In Defensione Translatorum

From: Dennis Poulter
Message: 2648
Date: 2000-06-16

I agree with what you say about the decline in standards of translation. I used to be a professional translator in the early 70's, and at that time enormous care was taken to ensure not only an accurate translation of the source material, but also a correct rendition in the target language. This entailed working in teams, with native speakers of the languages concerned and wherever possible,  experts in the subject matter. This was followed by careful proof reading, and close liaison with the publishers or typesetters.
However, the economic crisis of the late seventies, forced companies to cut back on costs, and translation was one of the first areas to suffer. So whereas once one could make a living working for translation companies, now translators are freelancers, working alone, accepting whatever commissions they can get, no matter what the subject matter, often not translating into their mother tongue, accepting more work than they can comfortably handle in order to make a living, and probably setting themselves impossible deadlines.
The fault also is not all with the translator. Things like incorrect capitalisation is rather a matter for the publisher's or typesetter's proof-readers. Again, economics has forced reductions in this area.
So, I think the problem doesn't lie so much with the translators, who I think usually try to be conscientious in their work, but with the cutting of corners to keep down production costs.
BTW are those hyphens in "everyday-dutch" really there and if so, why?
Also, as an ex-professional translator, I'm not happy with the grammar of "it was intended that this character _is_ preserved...". I would prefer "should be" or "be" .
Cheers
Dennis
----- Original Message -----
From: Piotr Gasiorowski
To: cybalist@egroups.com
Sent: Wednesday, 14 June, 2000 11:25 PM
Subject: [TIED] De translatoribus

This is what Oswald Szemerényi (a very lucid writer, by the way, and equally at home in Hungarian, German or English) wrote in "Recent Developments in Indo-European Linguistics" (Transactions of the Philological Society 1985. Oxford: Blackwell):
 
... But this deficiency in linguistic knowledge [resulting from the decline of classical education -- PG] is often combined with a certain lack of care, of conscientiousness. Thus, e.g., German has a verb weiss 'know' and an adjective weiss 'white'. I got a real shock when I first saw in a passage of my Einführung the verb translated into Italian as albo; since then I have found the same mistake in a translation into another Romance language.
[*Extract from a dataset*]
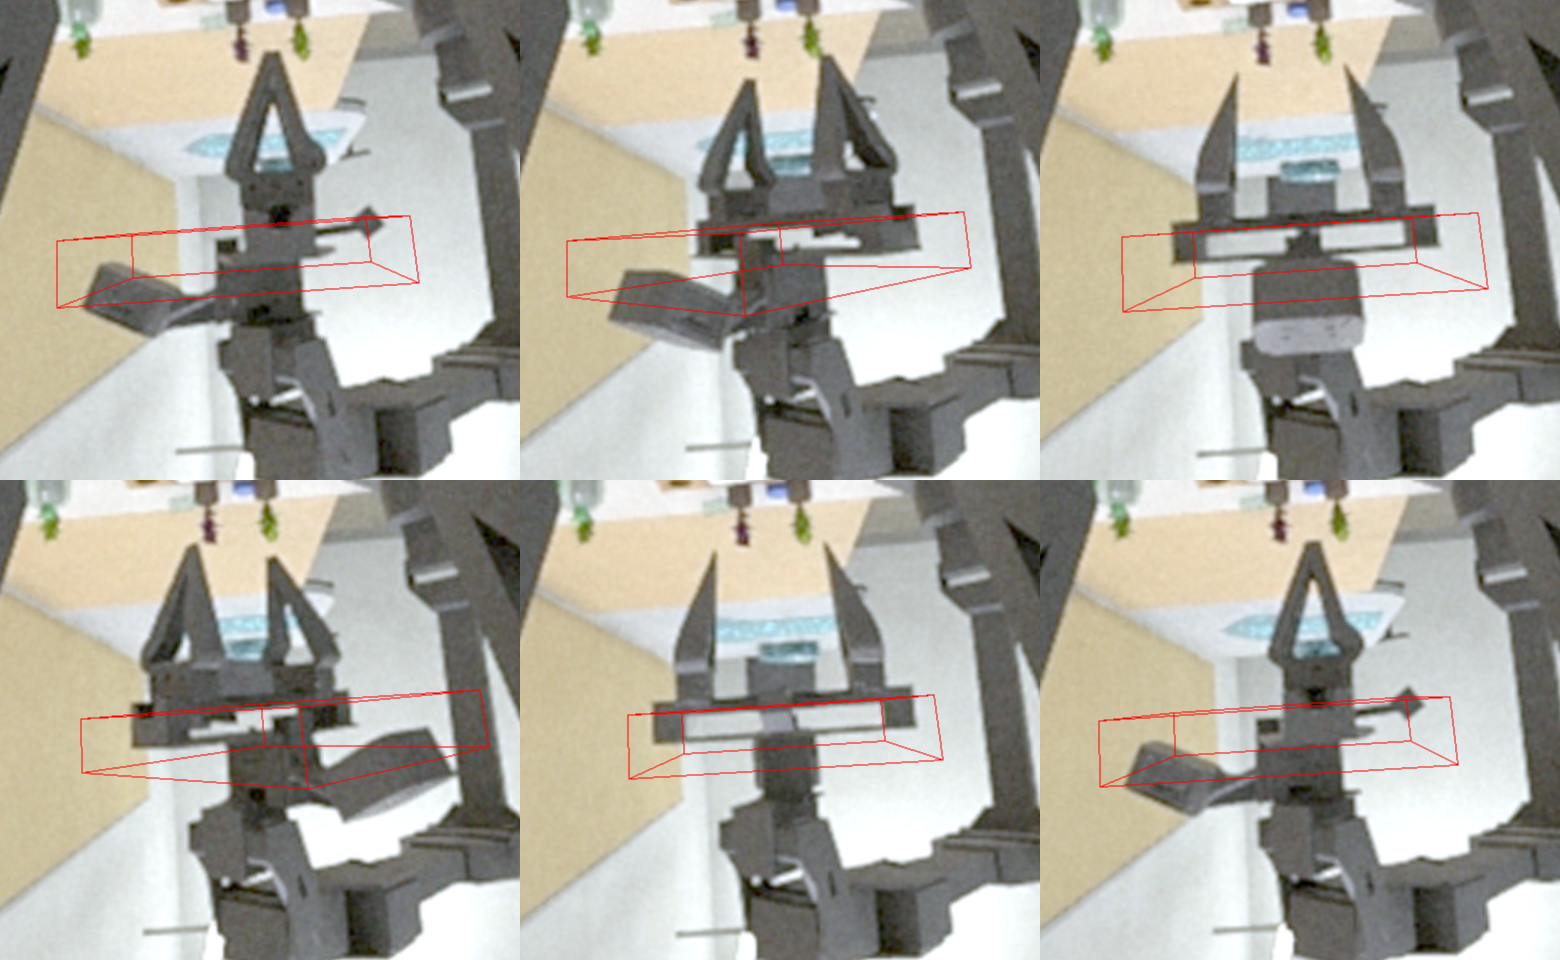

In both cases I have managed to eliminate the culprit -- not to say criminal -- but both show that the translator -- who nowadays tends to be less and less familiar with the subject matter -- is often unable to understand the text to be translated but he translates regardless, just for the filthy lucre.
 
... A number or real gems are collected in the latest number of Indogermanische Chronik (IC 30a (1984) no. 118), from which I gratefully cull the following. The IE root *ok- 'consider, think over' is translated in German as überlegen. Unfortunately, the German word can also be an adjective meaning 'superior'. The result is that *ok- taken from a German source now appears as 'lofty'. When the IE root *pezd- ['fart discreetly' -- PG] appears as 'cause a wind to blow softly' one merely shakes one's head at the awkwardness of the expression; but what should one think of the Latin verbal derivative pe:do: appearing with the translation 'foot, furnish with feet', a fruit of ignorance matched by equally phenomenal cheek.